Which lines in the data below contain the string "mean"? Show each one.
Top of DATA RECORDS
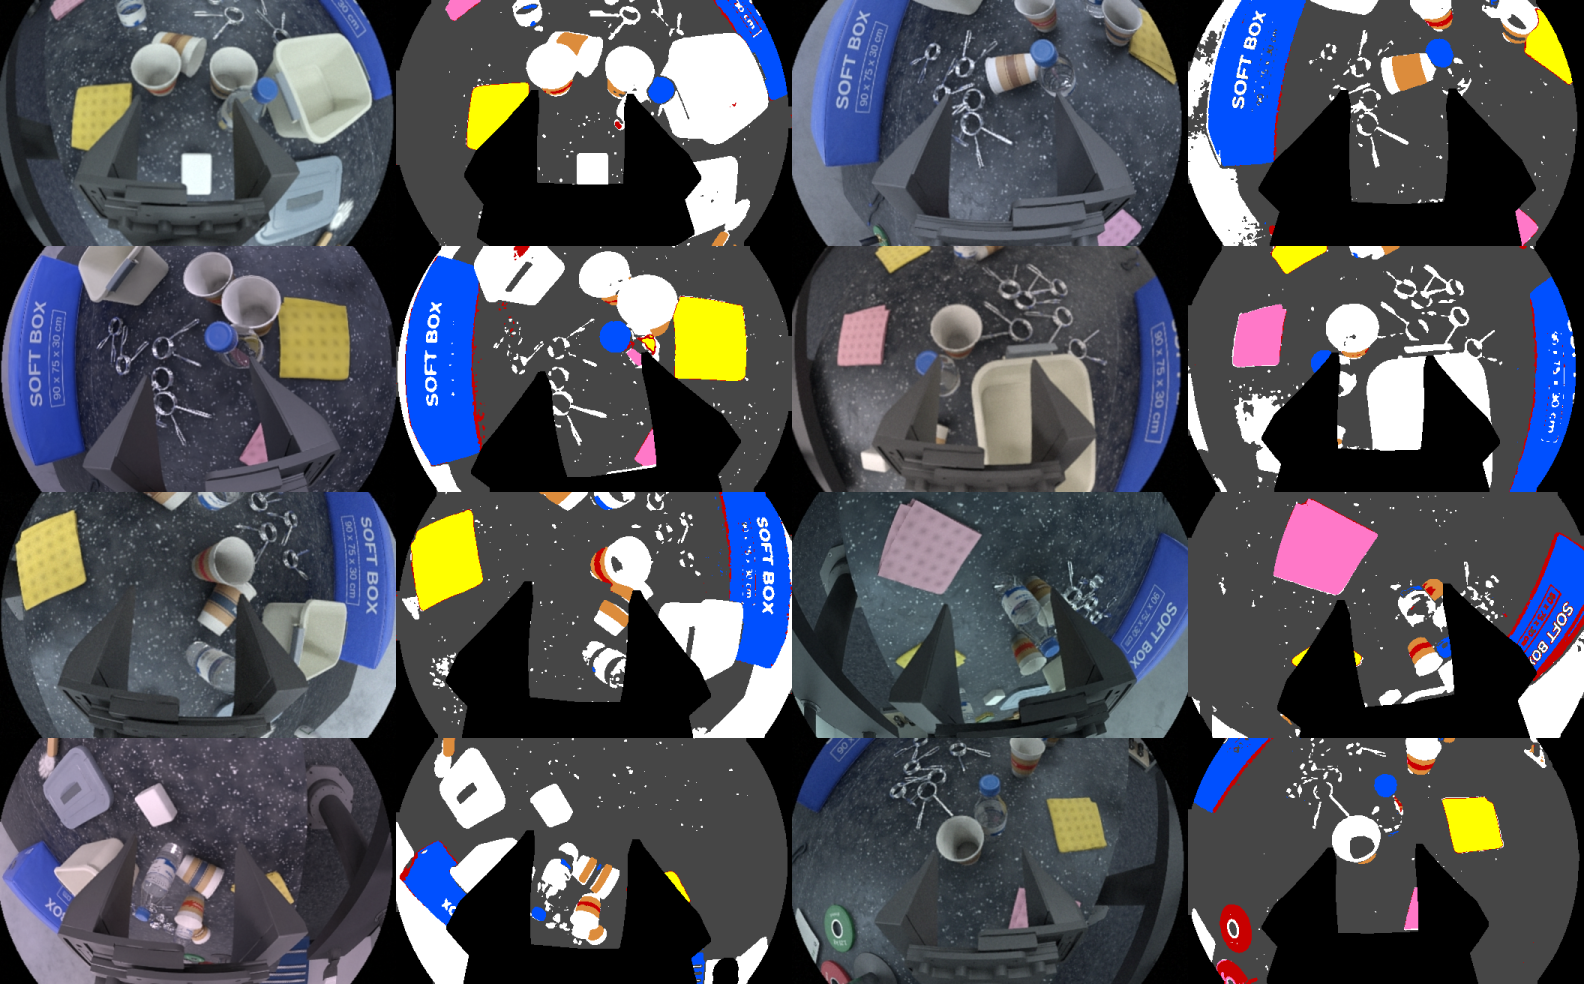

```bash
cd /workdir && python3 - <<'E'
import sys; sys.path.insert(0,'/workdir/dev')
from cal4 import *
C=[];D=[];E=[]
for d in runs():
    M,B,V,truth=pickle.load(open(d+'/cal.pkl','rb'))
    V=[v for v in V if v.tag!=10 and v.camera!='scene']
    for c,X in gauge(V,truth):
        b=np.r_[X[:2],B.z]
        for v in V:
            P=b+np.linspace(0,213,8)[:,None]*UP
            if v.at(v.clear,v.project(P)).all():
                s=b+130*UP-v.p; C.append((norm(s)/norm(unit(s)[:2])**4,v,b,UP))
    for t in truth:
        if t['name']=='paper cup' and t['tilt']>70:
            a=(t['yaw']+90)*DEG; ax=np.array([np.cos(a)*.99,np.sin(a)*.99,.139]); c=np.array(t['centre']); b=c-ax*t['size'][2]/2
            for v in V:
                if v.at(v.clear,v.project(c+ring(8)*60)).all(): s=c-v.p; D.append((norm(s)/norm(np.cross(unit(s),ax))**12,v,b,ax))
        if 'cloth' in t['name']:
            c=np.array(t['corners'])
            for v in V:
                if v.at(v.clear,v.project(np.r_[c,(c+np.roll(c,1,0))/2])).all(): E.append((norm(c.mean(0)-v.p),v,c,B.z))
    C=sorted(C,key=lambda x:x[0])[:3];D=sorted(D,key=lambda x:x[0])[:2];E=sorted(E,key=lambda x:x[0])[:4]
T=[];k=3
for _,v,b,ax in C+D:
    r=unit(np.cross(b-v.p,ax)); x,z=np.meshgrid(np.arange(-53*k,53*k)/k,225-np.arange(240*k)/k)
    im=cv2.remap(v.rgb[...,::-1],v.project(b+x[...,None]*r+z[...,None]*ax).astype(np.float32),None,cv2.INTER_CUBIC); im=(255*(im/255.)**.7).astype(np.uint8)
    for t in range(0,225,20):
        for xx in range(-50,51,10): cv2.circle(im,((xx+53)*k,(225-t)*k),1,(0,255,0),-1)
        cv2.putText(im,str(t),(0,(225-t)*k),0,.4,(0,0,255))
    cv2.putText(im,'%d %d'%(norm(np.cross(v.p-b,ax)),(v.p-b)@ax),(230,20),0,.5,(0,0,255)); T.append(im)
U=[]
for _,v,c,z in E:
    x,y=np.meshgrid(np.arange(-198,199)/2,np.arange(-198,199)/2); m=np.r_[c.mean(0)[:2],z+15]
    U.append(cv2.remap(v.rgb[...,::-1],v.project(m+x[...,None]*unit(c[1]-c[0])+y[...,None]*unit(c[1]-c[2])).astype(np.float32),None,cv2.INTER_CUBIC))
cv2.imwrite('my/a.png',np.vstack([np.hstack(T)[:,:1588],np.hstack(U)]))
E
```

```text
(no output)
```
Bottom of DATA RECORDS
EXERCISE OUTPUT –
                if v.at(v.clear,v.project(np.r_[c,(c+np.roll(c,1,0))/2])).all(): E.append((norm(c.mean(0)-v.p),v,c,B.z))
    x,y=np.meshgrid(np.arange(-198,199)/2,np.arange(-198,199)/2); m=np.r_[c.mean(0)[:2],z+15]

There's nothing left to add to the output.